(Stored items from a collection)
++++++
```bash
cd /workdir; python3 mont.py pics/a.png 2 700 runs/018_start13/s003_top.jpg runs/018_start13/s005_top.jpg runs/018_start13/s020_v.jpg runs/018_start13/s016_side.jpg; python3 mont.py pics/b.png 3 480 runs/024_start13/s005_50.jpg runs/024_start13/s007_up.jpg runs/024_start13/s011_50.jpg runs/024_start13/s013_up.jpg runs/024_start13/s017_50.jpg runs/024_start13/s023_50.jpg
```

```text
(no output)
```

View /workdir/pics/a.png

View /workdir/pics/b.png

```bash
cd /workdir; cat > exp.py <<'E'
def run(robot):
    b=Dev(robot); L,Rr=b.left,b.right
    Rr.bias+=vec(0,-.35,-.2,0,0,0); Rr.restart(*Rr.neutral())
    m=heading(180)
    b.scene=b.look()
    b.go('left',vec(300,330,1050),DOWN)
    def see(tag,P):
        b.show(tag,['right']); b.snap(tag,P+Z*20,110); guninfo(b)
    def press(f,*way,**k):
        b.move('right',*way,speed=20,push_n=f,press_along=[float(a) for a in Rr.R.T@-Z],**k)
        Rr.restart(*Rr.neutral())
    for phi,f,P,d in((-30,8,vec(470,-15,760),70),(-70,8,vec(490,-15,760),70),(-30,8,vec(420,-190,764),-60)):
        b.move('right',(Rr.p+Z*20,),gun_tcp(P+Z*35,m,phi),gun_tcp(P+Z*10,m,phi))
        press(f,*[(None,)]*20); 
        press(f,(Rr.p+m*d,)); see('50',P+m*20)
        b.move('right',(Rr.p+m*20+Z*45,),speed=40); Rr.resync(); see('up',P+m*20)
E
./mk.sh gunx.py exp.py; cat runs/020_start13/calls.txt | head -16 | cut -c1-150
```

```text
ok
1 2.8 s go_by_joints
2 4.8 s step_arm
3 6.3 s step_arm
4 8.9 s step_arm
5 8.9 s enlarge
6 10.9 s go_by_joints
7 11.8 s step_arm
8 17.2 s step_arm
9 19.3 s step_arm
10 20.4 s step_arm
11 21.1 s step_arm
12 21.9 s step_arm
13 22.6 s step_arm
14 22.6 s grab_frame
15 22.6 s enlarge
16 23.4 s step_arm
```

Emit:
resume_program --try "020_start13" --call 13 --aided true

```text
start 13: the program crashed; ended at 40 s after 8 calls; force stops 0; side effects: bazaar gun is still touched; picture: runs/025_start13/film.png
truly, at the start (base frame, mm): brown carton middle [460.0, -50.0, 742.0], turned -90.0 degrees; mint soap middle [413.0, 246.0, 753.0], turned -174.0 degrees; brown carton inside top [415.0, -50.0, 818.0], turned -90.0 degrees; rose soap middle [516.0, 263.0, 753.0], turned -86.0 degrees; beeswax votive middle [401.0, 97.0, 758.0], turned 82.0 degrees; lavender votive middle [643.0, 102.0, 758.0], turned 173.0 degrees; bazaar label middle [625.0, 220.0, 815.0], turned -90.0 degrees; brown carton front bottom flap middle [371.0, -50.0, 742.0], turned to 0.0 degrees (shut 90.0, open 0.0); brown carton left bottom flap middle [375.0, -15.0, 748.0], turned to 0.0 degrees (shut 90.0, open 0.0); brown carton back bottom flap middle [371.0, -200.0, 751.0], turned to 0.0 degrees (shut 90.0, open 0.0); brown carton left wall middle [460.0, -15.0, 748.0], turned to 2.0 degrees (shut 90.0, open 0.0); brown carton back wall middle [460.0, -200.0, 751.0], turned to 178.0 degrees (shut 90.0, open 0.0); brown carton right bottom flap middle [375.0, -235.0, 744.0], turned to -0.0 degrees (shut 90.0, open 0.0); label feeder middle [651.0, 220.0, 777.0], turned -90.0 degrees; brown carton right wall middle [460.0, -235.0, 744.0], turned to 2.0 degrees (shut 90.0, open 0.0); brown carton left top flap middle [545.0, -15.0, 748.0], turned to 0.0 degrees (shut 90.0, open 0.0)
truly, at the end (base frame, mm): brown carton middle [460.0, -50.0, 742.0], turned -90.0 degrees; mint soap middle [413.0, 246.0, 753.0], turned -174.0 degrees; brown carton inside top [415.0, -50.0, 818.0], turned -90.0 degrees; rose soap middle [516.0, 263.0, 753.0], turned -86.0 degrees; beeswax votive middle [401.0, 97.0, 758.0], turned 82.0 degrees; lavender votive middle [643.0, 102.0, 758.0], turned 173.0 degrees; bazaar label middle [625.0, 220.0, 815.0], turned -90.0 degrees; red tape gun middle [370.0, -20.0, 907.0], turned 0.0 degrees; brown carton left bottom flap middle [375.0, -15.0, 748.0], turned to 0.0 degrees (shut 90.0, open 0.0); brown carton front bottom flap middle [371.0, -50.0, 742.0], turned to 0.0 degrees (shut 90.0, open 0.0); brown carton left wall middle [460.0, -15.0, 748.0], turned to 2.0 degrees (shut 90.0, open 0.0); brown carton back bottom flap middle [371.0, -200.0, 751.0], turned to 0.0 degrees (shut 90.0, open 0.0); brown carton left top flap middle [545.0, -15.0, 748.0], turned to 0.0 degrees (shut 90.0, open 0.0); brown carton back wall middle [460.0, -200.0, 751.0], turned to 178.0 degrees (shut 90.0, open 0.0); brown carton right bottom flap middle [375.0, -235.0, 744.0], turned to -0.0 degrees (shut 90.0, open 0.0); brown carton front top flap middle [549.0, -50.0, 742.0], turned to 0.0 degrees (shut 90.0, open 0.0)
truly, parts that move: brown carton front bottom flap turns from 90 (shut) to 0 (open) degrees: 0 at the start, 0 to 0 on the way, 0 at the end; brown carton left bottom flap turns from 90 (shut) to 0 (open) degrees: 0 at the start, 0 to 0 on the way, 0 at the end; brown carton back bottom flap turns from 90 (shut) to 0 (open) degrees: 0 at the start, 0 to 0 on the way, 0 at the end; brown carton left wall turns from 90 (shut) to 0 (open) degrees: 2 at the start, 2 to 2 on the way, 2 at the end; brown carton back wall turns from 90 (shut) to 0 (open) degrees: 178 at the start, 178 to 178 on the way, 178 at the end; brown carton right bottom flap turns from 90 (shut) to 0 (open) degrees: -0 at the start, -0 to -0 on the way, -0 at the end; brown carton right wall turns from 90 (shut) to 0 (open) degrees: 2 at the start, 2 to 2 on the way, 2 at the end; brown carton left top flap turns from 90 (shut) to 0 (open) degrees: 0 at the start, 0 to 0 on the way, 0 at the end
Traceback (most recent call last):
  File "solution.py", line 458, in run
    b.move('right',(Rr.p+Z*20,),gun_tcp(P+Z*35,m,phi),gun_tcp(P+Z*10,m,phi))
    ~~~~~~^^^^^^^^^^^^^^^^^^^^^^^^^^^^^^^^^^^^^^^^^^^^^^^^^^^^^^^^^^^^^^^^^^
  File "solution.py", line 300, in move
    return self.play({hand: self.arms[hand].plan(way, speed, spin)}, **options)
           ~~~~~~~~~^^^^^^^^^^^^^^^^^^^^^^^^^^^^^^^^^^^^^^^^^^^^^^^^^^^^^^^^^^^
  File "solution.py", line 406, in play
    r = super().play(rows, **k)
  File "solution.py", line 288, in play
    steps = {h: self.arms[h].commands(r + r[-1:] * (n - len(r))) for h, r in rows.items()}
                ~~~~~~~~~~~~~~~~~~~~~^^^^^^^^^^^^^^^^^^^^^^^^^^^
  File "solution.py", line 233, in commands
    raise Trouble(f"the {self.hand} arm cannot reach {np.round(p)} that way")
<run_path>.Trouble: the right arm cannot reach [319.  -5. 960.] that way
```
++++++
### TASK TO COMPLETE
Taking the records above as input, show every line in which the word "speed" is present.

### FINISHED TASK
        b.move('right',*way,speed=20,push_n=f,press_along=[float(a) for a in Rr.R.T@-Z],**k)
        b.move('right',(Rr.p+m*20+Z*45,),speed=40); Rr.resync(); see('up',P+m*20)
    return self.play({hand: self.arms[hand].plan(way, speed, spin)}, **options)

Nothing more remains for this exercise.